The virus neutralization assay to distinguish PRRSV-neutralizing antibodies from purified swine antibodies was performed on MARC-145 cells as previously described, with modifications (74). Briefly, PRRSV JXA1 was used as the target virus in the assay at an MOI of 0.1 for each reaction. Purified antibodies from swine serum samples were diluted with DMEM and incubated with the virus. An immunofluorescence assay with the N protein-specific monoclonal antibody PP7EF11 was conducted 18 h after inoculation of the cells. Compared to the results for the antibody samples from mock-infected pigs, the reciprocal of the antibody dose that reduced PRRSV replication by 50% was counted as the virus neutralization dose.

IFA.

PRRSV JXA1-infected or noninfected MARC-145 cells in cell culture plates were fixed with 4% paraformaldehyde (Sigma-Aldrich), permeabilized with PBS containing 0.5% Triton X-100 (Sigma-Aldrich), and blocked with PBS containing 1% bovine serum albumin (BSA; Sigma-Aldrich). Then, the cells were stained with MAb against PRRSV N protein (clone number PP7EF11) or purified swine PRRSV NSP immunopeptide antibodies.

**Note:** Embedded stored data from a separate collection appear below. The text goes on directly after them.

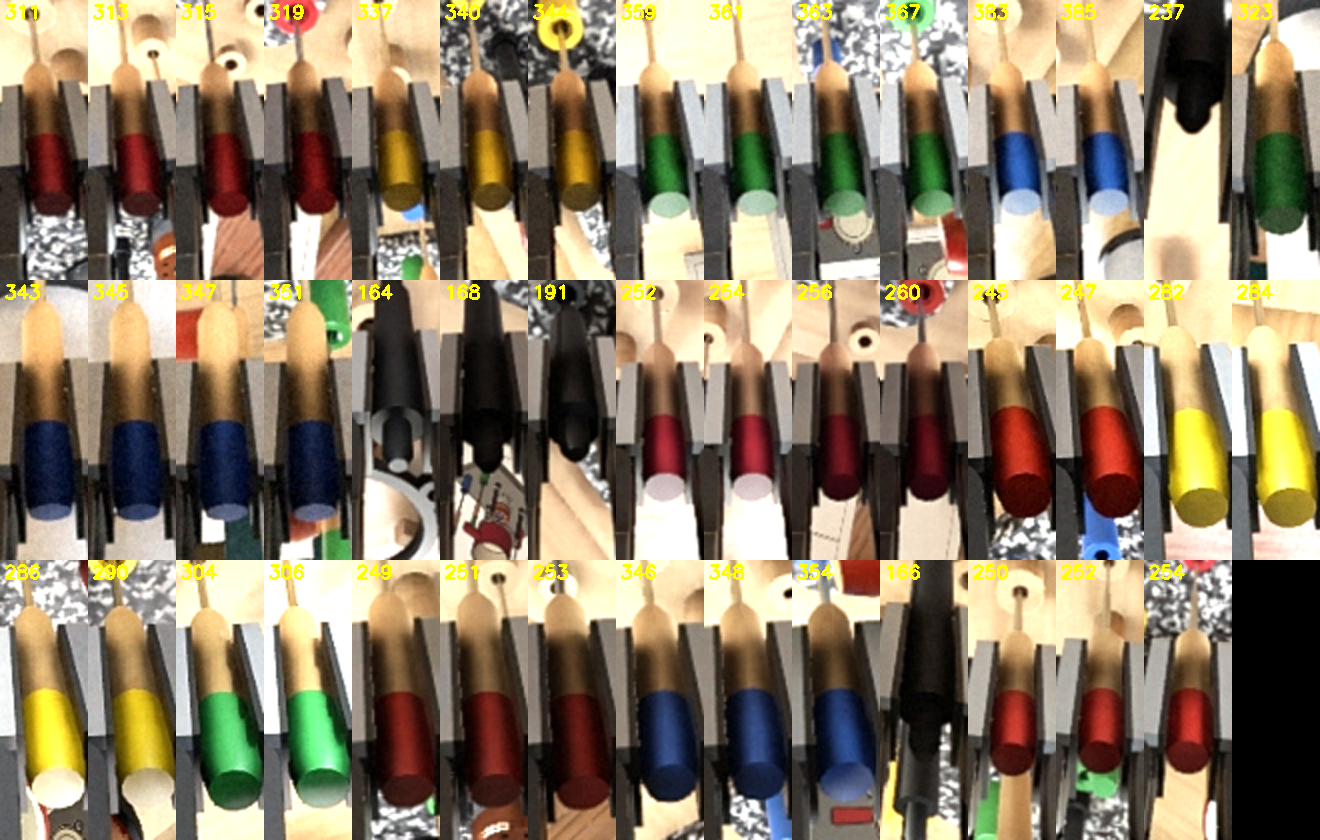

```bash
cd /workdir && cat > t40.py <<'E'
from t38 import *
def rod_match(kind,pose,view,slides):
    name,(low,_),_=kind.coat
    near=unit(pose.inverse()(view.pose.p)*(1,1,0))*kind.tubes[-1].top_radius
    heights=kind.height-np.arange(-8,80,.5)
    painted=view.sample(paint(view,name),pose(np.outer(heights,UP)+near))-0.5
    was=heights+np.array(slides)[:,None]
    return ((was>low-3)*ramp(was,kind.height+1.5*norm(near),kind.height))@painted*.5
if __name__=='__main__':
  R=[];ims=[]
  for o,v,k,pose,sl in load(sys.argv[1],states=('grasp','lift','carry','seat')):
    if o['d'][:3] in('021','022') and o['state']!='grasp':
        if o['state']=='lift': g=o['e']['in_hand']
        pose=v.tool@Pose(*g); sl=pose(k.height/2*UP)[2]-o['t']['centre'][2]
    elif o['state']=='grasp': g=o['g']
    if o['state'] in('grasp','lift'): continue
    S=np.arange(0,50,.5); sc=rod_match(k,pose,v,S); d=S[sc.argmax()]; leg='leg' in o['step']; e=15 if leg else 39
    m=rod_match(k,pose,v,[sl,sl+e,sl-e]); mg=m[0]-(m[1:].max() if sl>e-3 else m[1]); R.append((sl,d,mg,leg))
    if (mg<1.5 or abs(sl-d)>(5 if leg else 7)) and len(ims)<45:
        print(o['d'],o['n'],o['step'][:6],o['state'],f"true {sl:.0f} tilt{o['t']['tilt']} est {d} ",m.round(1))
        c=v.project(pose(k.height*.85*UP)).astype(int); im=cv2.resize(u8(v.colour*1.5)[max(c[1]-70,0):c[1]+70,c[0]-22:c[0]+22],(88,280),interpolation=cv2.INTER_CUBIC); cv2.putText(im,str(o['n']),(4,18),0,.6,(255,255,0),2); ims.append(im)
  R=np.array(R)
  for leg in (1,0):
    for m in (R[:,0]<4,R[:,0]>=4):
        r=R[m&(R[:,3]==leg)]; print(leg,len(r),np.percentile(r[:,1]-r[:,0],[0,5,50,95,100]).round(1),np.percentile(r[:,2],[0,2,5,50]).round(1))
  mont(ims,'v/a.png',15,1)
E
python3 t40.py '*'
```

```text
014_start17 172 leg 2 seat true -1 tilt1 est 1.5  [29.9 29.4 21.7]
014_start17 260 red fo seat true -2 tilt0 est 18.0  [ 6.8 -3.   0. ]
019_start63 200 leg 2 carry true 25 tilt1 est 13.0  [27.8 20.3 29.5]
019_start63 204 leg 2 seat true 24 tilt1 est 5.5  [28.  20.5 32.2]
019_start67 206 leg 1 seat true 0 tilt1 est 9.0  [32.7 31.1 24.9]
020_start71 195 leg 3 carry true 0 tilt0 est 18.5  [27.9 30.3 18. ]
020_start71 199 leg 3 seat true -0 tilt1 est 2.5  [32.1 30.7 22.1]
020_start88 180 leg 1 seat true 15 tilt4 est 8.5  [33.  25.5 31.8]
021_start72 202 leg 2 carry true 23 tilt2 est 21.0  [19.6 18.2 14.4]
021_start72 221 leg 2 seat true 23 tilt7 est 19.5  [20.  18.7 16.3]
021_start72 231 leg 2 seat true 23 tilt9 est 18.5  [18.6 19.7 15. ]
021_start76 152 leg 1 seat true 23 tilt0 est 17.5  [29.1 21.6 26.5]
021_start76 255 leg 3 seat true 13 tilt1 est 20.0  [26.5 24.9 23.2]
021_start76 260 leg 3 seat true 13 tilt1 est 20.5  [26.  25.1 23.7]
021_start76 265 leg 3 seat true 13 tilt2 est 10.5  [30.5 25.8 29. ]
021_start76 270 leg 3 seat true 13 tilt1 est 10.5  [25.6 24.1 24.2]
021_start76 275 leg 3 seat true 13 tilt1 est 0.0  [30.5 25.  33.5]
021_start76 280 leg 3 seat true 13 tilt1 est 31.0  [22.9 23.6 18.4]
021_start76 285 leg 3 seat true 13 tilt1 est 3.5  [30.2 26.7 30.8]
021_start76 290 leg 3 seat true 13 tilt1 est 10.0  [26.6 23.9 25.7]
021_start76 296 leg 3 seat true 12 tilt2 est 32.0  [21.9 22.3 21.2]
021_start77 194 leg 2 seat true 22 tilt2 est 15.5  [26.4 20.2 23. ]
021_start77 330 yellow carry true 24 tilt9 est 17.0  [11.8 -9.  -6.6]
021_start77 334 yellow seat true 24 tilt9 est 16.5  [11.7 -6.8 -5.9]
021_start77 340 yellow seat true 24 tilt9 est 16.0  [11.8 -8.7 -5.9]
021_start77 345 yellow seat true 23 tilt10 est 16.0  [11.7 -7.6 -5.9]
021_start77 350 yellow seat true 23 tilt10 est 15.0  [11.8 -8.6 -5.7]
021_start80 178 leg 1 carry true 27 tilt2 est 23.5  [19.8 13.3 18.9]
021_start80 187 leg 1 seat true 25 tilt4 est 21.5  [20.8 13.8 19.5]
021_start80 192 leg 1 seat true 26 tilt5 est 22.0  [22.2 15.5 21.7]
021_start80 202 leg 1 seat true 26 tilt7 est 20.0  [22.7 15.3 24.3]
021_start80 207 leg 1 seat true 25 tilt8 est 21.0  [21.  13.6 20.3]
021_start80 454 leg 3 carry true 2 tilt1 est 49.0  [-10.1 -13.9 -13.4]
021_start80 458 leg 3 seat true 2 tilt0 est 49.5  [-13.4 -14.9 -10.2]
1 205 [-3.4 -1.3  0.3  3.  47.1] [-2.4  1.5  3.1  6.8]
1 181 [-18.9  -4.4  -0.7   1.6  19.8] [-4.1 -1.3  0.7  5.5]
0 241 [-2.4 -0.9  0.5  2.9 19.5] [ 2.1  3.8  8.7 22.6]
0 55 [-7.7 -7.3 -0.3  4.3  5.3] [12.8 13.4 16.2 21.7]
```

Specific binding between the antibodies and their targets was detected using Alexa Fluor 555-labeled goat anti-mouse IgG (Thermo Fisher Scientific) or fluorescein isothiocyanate (FITC)-labeled goat anti-swine secondary antibodies (Jackson ImmunoResearch, West Grove, PA, USA). Cellular nuclei were counterstained with DAPI (4,6-diamidino-2-phenylindole; Thermo Fisher Scientific) at 37°C for 10 min and observed under a Leica DM1000 fluorescence microscope (Leica Microsystems, Wetzlar, Germany). All images were captured and processed using Leica Application Suite X (Leica Microsystems).

Statistical analysis.

Results were analyzed using GraphPad Prism version 5.0 (GraphPad Software, San Diego, CA, USA). Statistical significance was determined using either Student’s t test for the comparison of two groups or one-way analysis of variance (ANOVA) for testing of more than two groups. A two-tailed P value of <0.05 was considered statistically significant.